The other problem, as Vashali said before, is that DWARF has a VM that you need to implement, which has to be Turing-complete, and can implement any expression. It's not Turing-complete. The second level, yeah. The DWARF, no. That's why in the infinity project they have to add this new opcode. No? The DWARF had.
Okay. It's not exactly Turing-complete, it's almost there, yeah. Okay, well. But you need to implement a VM that basically has a set of virtual registers. You need to do the stack machine to, yeah, yeah, yeah. But the second, well, we can talk about those later, because the first level, yeah, it's the stack machine, 100%, but the second level is, I can show you our code, it's messed up. Like, it's messed up.
But anyways, but the thing is that we are very lucky here, and you can check more about this in this PR. So there's two DWARF expressions that account for 50% of all the expressions that we have seen in most distributions. They are the expressions used by, well, the dynamic linker needs them, basically, and they are the expressions for procedure linkage tables, or PLTs.
The other good news, as I said before, is that RBP and RSP offsets rarely occur, and all the other possibilities that I haven't talked about, they almost never occur. Like, we've seen them very, very, very few times. What indexes are you supporting? Oh, good question. You're playing with AR64, because the GCC AR64 backend generates CFA expressions.
That's what I was talking about. Yeah, yeah, yeah. So, but right now we only support x64, but I'm also gonna talk about this later. Sorry, sorry. But anyways. Either, no. Okay, done? Okay, well. Wait, but we have the minutes buffer for the next one, right? Five minutes. Five minutes. Okay. I have two more slides.
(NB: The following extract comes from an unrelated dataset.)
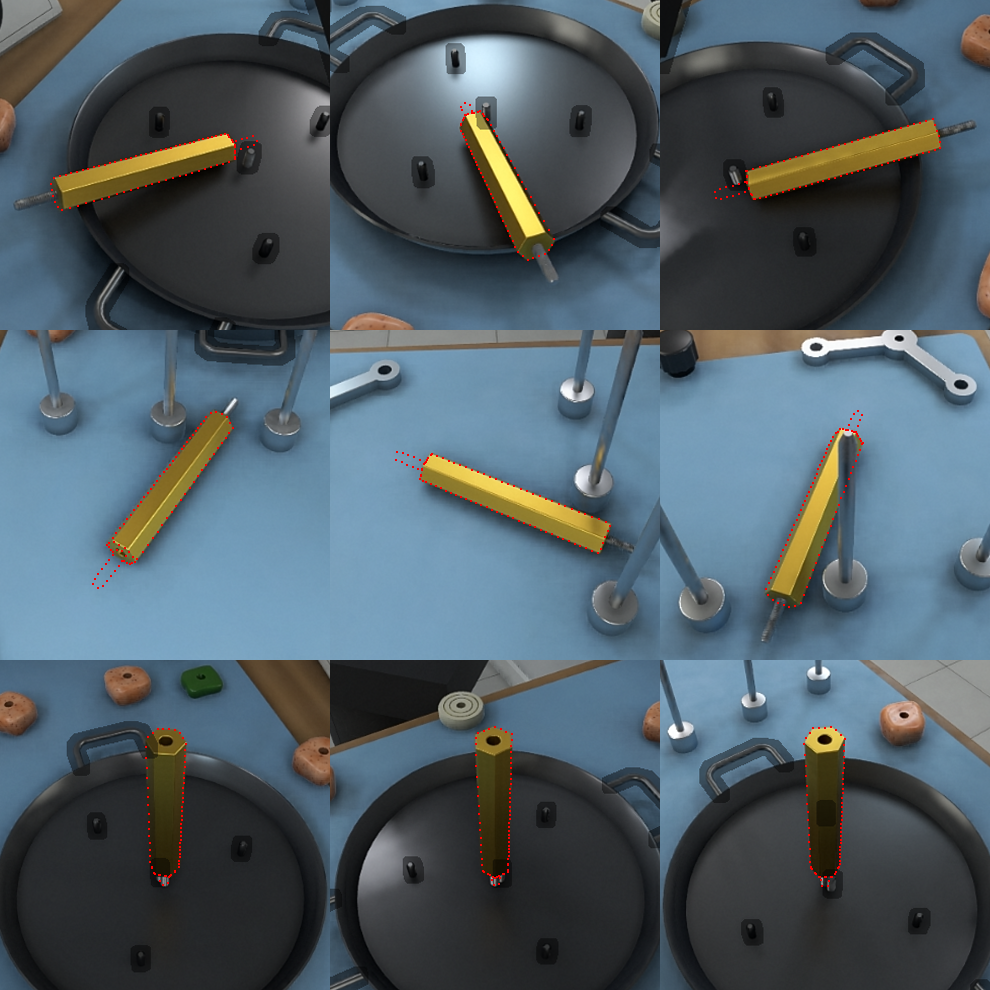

Well, anyways, our BPF program, we tried to make it as fast as possible. So this was running on my machine with a bunch of applications that have 90 frames or more. So even the maximum time that it takes is 0.5 milliseconds, which is not terrible on my CPU, which is from late 2017. And this is in a big part
because we have optimized everything for memory. So everything's aligned properly, and we try to fit as many things as possible in the CPU cache. What about high-level languages? So there is a project that I happen to work on, which is called rbperf. So this is something that we're gonna be adding
in the future. Basically, for dynamic languages, you need to have knowledge of the ABI of every interpreter version, and then the stackwalkers are also implemented in BPF. But instead of getting the return addresses, because you have no return addresses there that are meaningful to you, you have to directly extract the function names and other information of the process heap. Our project is called parka.
So there's a couple things that we're gonna be doing, like mix and y mode, that as far as we know, no one else does this in profiling, in debuggers for sure, which is the idea of that different sections will be unwound using different techniques. So for example, if you have a JIT that will be used, like Node.js, that has frame pointers, so you will unwind it with frame pointers, but once you reach the actual code
from your interpreter, which is compiled, and has unwound information, we will use dwarf unwound information. ARM64 support is coming late this year, and this feature is now detailed by default, but it is stable enough that we're gonna be enabling it in a month. And then we're gonna add other runtimes, such as the JVM or Ruby. And then just to say that we are open source, userspace, Apache 2, BPF, and the GPL.
And yeah, all the links are here, and yeah, thank you so much.